O caminho não é fácil, entre um emaranhado de troços de estrada de terra batida e outros lanços em que o alcatrão já foi carcomido pela voracidade do tempo. Depois, não há muito que enganar: pouco mais além da aldeia da Barriosa, sabe-se que se chegou ao destino final por aquilo que os ouvidos escutam e pelo que a vista alcança. O troar da água da ribeira de Alvoco a cair do precipício de dez metros não dá margem para dúvidas e a vegetação, exuberante mesmo no Verão, capta todos os restantes sentidos. O cenário é onírico e é impressionante como tão escassa linha de água consegue comportar cinco cascatas.
Apesar de a ribeira estar perfeitamente encaixada nos ziguezagues de xisto, este pedaço de paraíso recebeu intervenção humana, dando o mote para a sua designação: há cerca de dois séculos, o cultivo dos terrenos agrícolas da região era uma tarefa árdua, dada a dificuldade do acesso aos meandros apertados por onde corria a ribeira. Então, para que a agricultura fosse mais bem aproveitada, desviou-se o curso original das águas mediante cortes no xisto através de brocas, provocando o surgimento de uma cascata e, escassos metros adiante, uma lagoa em forma de poço.
Este relato de engenho humano rapidamente é esquecido quando se chega à beira-água, mesmo que esta seja fria, como é característico dos rios de montanha. Afinal, a serra da Estrela é logo ali acima.
O Poço da Broca é um especial engodo para os dias de canícula. Miúdos e graúdos aproveitam para chapinhar na água e os mais intrépidos saltam do topo da cascata. Resista, porém, à tentação de ficar pela primeira queda-d’água: suba a ribeira no sentido contrário ao seu curso e encontrará locais mais planos onde se percebe quão cristalinas são as águas. Não há por isso motivos de surpresa quando se avistam peixes, anfíbios ou inofensivas cobras-de-água. Só no Inverno são desaconselhadas as visitas porque as cheias resultantes da chuva e do degelo podem constituir um perigo.
Sucedem-se novas cascatas, não tão íngremes como a primeira, mas todas com um encanto especial na ribeira de Alvoco. O Poço da Broca não é habitat exclusivo para os amantes das praias fluviais. Nas margens, devido à humidade, as plantas pintalgam o cenário de um verde exuberante e as garças, os melros-de-água, os guarda-rios e ocasionais lontras também reclamam aquele pedaço de território.
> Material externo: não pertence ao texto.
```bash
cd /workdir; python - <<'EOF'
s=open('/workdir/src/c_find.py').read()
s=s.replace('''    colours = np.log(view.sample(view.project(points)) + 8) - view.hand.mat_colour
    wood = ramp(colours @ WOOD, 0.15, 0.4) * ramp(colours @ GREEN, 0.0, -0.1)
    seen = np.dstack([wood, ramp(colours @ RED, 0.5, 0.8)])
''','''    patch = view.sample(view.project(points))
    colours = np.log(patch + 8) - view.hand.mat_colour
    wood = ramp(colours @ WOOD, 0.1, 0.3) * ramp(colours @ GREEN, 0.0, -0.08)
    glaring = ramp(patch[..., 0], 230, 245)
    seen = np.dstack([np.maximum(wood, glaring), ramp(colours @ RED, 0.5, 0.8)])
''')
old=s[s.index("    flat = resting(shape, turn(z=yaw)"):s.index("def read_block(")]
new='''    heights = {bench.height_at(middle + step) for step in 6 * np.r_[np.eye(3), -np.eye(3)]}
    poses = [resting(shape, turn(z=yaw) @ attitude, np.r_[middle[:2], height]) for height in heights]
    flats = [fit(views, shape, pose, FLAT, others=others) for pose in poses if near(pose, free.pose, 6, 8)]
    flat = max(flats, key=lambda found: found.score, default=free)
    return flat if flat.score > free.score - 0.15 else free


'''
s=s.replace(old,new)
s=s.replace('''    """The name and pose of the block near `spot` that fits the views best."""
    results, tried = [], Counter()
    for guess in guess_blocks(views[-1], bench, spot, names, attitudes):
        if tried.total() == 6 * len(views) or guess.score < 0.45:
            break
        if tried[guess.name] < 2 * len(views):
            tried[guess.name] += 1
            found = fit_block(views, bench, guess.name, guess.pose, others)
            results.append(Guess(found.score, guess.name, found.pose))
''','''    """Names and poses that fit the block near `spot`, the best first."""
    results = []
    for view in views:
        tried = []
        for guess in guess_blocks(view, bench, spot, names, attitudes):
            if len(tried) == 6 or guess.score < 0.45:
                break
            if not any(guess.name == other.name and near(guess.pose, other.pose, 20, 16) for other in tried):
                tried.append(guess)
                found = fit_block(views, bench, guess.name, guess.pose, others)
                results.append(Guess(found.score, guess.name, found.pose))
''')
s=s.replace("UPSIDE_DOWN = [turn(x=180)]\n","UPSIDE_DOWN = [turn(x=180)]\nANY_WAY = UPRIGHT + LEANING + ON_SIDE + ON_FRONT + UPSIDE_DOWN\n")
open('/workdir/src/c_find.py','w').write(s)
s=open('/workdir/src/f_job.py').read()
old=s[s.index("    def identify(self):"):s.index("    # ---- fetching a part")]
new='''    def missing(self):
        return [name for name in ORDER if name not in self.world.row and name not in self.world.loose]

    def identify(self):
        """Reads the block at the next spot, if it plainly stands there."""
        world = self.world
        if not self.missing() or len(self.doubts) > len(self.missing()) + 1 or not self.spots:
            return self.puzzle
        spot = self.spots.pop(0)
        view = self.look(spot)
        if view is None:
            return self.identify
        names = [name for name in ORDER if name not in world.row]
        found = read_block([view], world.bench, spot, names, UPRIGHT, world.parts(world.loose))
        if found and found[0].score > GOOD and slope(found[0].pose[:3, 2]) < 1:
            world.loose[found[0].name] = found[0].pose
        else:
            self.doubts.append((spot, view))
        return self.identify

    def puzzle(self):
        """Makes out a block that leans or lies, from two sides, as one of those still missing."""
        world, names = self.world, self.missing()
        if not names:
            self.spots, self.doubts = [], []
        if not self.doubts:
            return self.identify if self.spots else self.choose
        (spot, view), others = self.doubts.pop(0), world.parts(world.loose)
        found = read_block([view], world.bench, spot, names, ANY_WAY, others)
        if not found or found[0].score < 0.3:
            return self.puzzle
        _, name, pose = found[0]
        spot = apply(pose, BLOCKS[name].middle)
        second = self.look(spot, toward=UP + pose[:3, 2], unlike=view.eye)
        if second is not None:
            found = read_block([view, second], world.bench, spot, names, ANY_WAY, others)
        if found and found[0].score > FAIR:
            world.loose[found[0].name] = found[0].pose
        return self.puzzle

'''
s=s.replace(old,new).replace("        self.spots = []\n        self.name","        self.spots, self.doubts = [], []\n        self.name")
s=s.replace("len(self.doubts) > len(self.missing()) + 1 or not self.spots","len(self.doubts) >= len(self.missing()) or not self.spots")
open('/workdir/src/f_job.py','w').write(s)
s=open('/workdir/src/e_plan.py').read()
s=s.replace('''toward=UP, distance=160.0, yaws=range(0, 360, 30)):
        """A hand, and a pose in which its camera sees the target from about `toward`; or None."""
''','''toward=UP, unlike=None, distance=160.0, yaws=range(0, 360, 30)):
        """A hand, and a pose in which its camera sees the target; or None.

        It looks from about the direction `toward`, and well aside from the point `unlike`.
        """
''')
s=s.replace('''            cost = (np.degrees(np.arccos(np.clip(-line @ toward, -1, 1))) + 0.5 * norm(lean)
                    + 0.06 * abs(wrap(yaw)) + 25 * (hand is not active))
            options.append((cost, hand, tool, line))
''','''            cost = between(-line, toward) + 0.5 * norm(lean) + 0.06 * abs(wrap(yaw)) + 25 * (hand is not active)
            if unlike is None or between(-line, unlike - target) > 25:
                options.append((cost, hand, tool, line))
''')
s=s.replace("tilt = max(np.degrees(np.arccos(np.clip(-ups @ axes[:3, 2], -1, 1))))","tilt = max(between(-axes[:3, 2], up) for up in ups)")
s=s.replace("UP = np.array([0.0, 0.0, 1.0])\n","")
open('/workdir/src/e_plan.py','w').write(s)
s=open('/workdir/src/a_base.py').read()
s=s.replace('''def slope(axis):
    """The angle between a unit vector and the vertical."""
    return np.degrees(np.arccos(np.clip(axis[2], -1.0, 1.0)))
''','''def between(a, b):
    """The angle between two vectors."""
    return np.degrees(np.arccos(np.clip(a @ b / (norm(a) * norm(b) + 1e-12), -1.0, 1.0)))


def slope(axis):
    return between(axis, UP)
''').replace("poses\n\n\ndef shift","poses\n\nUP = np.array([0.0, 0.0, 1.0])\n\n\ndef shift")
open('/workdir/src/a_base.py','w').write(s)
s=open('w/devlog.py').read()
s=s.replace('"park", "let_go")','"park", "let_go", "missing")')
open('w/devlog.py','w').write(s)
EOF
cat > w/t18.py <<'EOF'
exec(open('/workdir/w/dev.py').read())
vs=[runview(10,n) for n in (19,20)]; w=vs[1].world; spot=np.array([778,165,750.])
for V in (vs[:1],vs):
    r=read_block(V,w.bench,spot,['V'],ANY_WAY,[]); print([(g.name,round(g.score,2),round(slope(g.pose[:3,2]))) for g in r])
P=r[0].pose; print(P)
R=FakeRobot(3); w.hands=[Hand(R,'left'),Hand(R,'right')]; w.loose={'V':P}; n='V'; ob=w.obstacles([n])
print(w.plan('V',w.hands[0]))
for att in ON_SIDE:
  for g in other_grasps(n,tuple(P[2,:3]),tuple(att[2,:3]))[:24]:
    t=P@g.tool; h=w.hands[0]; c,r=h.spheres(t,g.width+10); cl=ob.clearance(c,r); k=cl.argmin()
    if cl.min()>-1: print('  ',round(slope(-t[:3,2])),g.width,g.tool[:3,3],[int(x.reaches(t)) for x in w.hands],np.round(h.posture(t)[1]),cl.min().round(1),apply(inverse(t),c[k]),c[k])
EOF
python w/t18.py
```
Para terminar da melhor forma um dia passado no Poço da Broca, não deve descurar o restaurante de cozinha tradicional portuguesa, o Guarda-Rios, à beira da primeira cascata. E quem diz um dia pode também dizer dois ou três, pois este recanto da região sudoeste do Parque Natural da Serra da Estrela merece mais do que uma visita porque nunca cansa.